Understanding and Assessing Impact
CSA undertook a series of approaches to understand how climate change will impact the design of local infrastructure in the North: local traditional knowledge and weather data stations. Local traditional knowledge can supplement and is often the only source of weather and climate data in a specific area of the North. It is important that local knowledge is used in the design of new infrastructure and upgrades to existing infrastructure.
Local and traditional knowledge includes the following examples:
- The Denesoline of Lutsel K’e Dene First Nation Elders (living near the Great Slave Lake, NWT) have observed abnormal and unstable weather, such as unpredictable storms and unusually warm temperatures, and they have noticed an increase in lightning storms.
- The Sahtu Dene around the Great Bear Lake, NWT, have noted that in days past, snow would accumulate over many series of snowfalls, whereas nowadays, they note that it more likely arrives via unique heavy storm events.
- Residents of Québec’s Ivujivik (in Nunavik) have reported stronger winds and more storms per year, and both Inuit experts and scientists in Clyde River, Nunavut, note that wind velocity has risen in recent years, and the wind direction is far more variable and unpredictable.
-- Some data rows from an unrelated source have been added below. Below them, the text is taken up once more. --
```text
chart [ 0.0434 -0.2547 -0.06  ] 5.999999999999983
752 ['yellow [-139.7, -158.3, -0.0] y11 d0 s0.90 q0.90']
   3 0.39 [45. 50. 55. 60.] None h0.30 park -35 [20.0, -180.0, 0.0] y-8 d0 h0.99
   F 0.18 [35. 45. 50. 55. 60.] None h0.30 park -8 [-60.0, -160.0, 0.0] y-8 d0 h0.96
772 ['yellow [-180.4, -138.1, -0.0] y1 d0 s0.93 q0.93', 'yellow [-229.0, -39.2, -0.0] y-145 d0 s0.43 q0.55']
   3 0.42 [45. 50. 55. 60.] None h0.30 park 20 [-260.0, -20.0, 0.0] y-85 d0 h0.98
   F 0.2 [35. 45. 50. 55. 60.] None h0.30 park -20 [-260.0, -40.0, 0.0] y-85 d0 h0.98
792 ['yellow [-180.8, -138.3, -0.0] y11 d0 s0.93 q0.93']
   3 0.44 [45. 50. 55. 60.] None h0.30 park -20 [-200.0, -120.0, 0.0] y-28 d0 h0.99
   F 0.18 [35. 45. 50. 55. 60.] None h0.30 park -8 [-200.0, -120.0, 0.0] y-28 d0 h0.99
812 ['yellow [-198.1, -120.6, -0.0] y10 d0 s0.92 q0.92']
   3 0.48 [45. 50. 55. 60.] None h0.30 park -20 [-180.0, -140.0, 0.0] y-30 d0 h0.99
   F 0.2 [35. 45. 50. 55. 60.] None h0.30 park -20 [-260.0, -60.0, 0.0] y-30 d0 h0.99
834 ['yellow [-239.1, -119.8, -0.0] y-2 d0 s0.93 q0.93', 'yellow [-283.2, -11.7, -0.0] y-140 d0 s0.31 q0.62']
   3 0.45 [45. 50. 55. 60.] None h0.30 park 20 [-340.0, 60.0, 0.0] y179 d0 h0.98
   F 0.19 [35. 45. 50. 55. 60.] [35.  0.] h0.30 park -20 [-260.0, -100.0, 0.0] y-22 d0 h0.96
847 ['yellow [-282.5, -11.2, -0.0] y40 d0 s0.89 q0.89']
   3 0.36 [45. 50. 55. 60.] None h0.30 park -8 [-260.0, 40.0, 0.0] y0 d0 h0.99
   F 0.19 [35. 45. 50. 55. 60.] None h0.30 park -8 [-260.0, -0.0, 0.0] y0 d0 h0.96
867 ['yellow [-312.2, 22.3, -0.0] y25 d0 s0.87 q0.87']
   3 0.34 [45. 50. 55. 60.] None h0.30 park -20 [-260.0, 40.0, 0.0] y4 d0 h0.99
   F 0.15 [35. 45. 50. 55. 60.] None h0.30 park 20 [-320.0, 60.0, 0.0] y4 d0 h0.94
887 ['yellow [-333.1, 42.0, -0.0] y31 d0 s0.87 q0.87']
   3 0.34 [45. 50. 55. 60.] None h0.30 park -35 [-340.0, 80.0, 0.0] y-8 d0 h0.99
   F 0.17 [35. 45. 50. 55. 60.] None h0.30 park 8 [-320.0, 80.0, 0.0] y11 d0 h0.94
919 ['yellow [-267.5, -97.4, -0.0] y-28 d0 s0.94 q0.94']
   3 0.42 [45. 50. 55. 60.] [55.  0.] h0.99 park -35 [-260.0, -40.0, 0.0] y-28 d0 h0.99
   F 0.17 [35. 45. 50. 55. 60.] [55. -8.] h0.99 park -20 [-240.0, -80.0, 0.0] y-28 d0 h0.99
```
Climate data and future climate data modelling were also utilized to better understand the impacts on northern communities and infrastructure. Future climate modelling considered a timeline out to 2100 and two climate scenarios (RCP 2.6 and 8.5) and considered:
- Annual mean temperature change
- Changes in mean annual and seasonal precipitation
- Changes in snowpack
- Permafrost thaw
- Changes to sea ice and a reduction of ice cover
- Sea-level rise
Snowpacks in the North are expected to become more saturated with water than in the past. This might be due to increased rainfall during warmer springs, warmer snow days, or increased precipitation as snow. Data from the North American insurance industry has revealed that roof failure due to concentrated snow drift loads is three times more likely to occur than collapse due to uniformly distributed snowfall loads across the entire roof.